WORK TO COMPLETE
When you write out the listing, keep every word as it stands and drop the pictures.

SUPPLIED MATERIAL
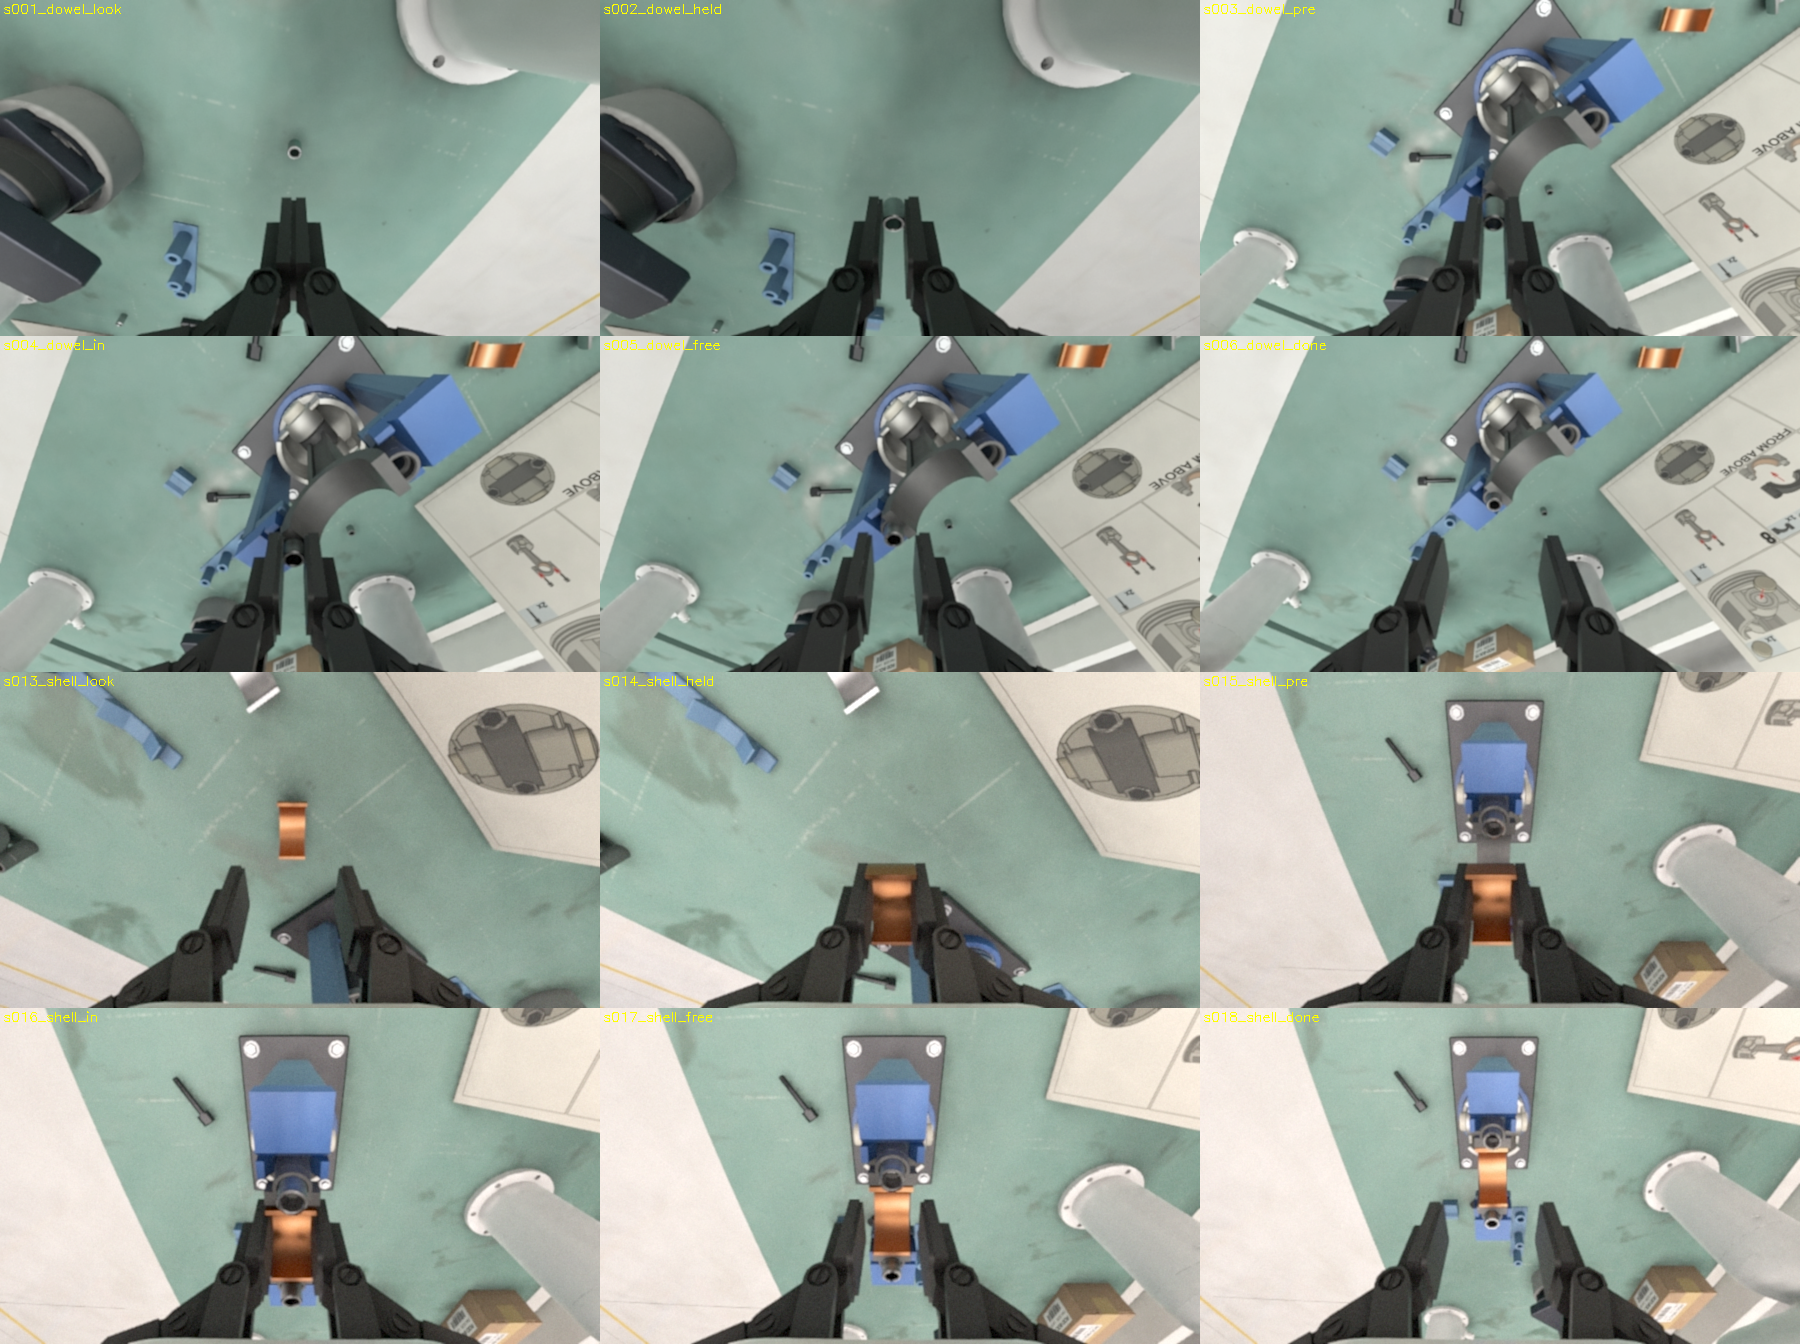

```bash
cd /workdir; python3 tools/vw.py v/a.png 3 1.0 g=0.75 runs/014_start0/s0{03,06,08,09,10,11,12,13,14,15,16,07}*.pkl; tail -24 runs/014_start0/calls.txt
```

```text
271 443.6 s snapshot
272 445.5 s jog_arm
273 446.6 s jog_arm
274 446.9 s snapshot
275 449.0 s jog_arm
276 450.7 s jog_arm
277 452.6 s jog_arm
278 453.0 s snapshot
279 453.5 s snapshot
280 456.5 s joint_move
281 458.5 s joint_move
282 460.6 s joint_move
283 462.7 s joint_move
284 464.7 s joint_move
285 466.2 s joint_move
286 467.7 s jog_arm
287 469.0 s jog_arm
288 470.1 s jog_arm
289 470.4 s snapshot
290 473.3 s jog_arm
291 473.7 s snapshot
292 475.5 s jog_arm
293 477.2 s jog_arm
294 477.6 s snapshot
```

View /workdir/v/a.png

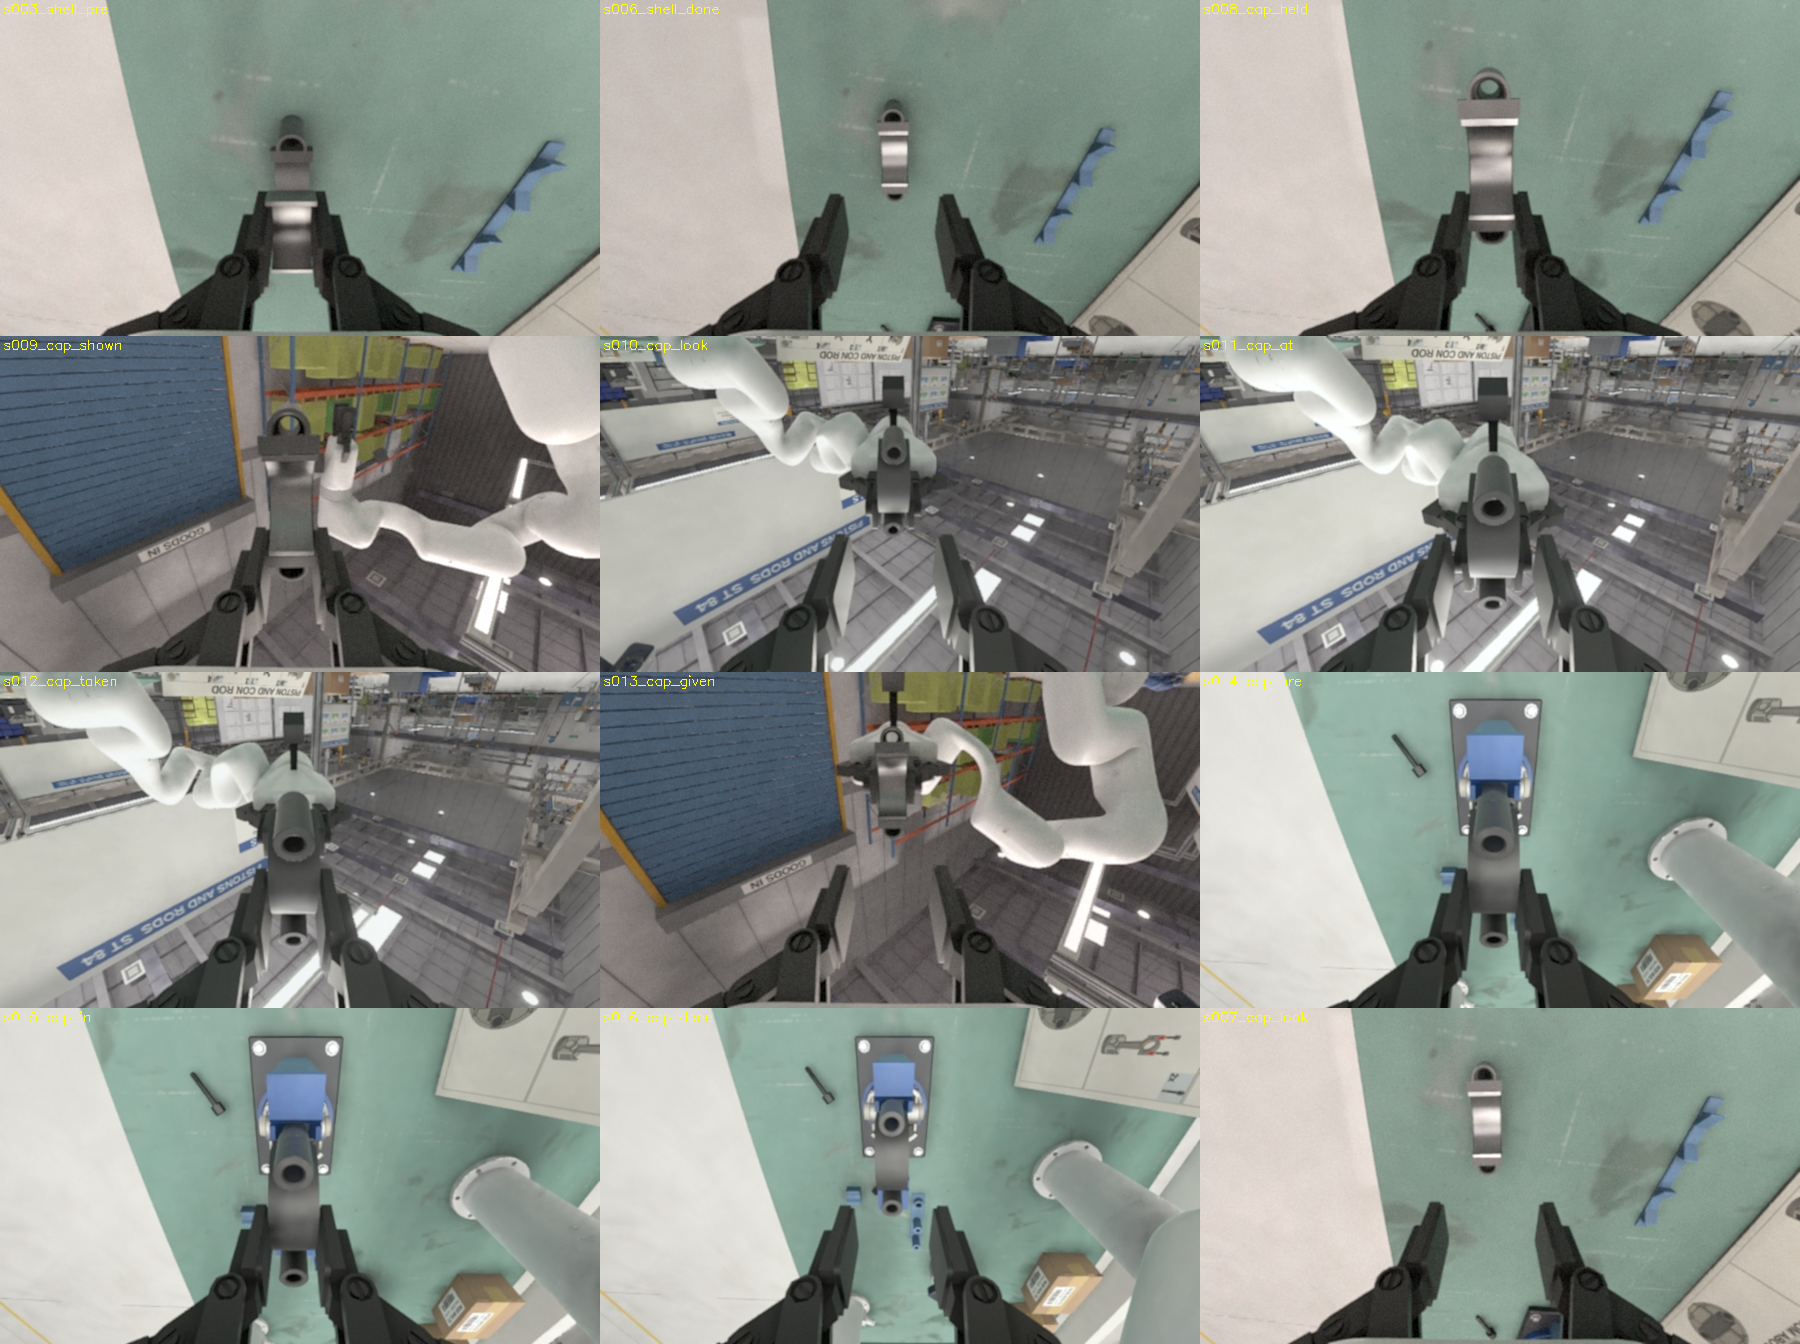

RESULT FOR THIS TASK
```bash
cd /workdir; python3 tools/vw.py v/a.png 3 1.0 g=0.75 runs/014_start0/s0{03,06,08,09,10,11,12,13,14,15,16,07}*.pkl; tail -24 runs/014_start0/calls.txt
```

```text
271 443.6 s snapshot
272 445.5 s jog_arm
273 446.6 s jog_arm
274 446.9 s snapshot
275 449.0 s jog_arm
276 450.7 s jog_arm
277 452.6 s jog_arm
278 453.0 s snapshot
279 453.5 s snapshot
280 456.5 s joint_move
281 458.5 s joint_move
282 460.6 s joint_move
283 462.7 s joint_move
284 464.7 s joint_move
285 466.2 s joint_move
286 467.7 s jog_arm
287 469.0 s jog_arm
288 470.1 s jog_arm
289 470.4 s snapshot
290 473.3 s jog_arm
291 473.7 s snapshot
292 475.5 s jog_arm
293 477.2 s jog_arm
294 477.6 s snapshot
```

View /workdir/v/a.png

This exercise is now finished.